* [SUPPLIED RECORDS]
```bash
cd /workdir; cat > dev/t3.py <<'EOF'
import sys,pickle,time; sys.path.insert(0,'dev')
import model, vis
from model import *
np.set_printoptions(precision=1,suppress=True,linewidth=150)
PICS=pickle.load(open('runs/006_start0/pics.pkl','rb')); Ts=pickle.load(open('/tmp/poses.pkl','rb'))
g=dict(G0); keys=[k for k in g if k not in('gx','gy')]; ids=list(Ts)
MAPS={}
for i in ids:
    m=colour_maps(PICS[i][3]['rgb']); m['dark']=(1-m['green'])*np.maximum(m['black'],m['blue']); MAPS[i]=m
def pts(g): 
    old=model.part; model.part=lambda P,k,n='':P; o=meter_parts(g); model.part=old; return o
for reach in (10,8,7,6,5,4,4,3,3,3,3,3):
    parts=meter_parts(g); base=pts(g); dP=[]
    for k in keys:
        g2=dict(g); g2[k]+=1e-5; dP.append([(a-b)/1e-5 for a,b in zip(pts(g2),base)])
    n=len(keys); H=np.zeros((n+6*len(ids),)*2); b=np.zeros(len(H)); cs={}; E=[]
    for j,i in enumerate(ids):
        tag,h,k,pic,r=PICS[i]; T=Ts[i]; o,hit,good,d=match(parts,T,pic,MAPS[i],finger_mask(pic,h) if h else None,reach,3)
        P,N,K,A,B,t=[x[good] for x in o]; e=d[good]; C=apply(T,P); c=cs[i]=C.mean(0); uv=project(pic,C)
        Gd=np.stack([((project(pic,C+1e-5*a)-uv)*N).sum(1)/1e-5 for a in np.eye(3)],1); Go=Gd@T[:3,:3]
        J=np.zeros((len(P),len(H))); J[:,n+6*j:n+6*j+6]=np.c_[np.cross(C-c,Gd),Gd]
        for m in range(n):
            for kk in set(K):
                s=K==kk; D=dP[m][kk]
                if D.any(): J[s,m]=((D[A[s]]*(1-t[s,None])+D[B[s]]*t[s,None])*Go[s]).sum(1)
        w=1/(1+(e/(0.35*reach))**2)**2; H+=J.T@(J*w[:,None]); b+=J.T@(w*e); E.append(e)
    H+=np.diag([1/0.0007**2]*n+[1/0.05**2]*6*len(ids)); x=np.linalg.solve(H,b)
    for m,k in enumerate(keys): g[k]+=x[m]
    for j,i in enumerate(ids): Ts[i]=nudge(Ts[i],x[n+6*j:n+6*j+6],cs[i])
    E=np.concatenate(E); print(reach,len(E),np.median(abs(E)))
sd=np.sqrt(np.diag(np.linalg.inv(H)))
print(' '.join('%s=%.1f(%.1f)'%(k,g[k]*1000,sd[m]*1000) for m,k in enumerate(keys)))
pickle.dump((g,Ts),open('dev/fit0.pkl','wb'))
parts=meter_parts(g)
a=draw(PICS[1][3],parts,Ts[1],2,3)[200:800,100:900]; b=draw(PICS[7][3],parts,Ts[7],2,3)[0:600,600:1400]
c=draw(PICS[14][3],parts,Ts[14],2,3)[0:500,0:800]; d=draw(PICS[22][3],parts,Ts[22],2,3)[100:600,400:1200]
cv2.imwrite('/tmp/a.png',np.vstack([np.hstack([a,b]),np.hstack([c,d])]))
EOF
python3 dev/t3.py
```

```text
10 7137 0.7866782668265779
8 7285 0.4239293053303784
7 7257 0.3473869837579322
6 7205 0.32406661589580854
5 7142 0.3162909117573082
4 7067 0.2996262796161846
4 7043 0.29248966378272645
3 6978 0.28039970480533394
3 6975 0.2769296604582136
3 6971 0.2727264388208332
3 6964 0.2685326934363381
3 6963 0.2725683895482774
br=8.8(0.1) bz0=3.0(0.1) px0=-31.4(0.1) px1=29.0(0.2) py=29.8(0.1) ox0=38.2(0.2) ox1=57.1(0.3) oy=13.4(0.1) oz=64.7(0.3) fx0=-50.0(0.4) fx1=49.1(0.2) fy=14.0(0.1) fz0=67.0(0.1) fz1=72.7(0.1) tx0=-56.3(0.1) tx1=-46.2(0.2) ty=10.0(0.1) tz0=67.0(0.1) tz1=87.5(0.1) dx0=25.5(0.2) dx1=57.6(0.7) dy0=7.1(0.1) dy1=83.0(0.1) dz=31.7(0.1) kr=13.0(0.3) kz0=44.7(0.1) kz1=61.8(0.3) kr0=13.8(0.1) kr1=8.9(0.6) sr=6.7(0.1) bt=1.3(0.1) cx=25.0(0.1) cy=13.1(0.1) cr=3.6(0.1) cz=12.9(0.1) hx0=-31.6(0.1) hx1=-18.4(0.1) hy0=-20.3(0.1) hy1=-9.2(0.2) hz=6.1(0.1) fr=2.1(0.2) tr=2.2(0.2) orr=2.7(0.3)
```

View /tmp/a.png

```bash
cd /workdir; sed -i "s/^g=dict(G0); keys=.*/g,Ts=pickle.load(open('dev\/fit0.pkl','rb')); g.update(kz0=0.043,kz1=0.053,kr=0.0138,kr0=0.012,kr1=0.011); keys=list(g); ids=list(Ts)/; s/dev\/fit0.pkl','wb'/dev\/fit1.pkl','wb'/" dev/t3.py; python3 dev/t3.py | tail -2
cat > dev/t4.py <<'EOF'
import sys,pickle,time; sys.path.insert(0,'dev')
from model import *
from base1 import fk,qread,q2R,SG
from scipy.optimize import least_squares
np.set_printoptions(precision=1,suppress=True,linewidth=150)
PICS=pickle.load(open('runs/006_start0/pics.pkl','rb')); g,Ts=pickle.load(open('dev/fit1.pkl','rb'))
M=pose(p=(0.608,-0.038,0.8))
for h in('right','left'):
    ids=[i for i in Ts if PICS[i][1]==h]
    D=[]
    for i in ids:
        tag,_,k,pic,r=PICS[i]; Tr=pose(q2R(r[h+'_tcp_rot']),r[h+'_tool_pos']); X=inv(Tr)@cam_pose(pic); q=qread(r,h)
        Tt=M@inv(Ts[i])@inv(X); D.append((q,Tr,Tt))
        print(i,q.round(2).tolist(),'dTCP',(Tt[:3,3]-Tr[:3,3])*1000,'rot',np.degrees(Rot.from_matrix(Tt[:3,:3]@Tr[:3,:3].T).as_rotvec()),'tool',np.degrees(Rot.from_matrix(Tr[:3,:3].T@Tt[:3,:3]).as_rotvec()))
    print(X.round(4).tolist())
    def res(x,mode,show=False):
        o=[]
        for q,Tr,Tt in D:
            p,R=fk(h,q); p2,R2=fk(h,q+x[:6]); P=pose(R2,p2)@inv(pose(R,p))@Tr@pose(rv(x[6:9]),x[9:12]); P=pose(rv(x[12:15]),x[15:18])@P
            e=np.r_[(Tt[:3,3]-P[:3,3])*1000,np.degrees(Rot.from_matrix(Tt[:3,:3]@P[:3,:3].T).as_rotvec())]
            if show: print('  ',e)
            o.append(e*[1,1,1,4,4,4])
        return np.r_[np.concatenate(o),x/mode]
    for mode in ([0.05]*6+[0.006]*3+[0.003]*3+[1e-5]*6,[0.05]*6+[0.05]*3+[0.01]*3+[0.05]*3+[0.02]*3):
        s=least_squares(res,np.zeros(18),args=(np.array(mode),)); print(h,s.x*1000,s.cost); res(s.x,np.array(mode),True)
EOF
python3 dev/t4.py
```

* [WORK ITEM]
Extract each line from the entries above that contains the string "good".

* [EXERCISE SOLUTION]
        tag,h,k,pic,r=PICS[i]; T=Ts[i]; o,hit,good,d=match(parts,T,pic,MAPS[i],finger_mask(pic,h) if h else None,reach,3)
        P,N,K,A,B,t=[x[good] for x in o]; e=d[good]; C=apply(T,P); c=cs[i]=C.mean(0); uv=project(pic,C)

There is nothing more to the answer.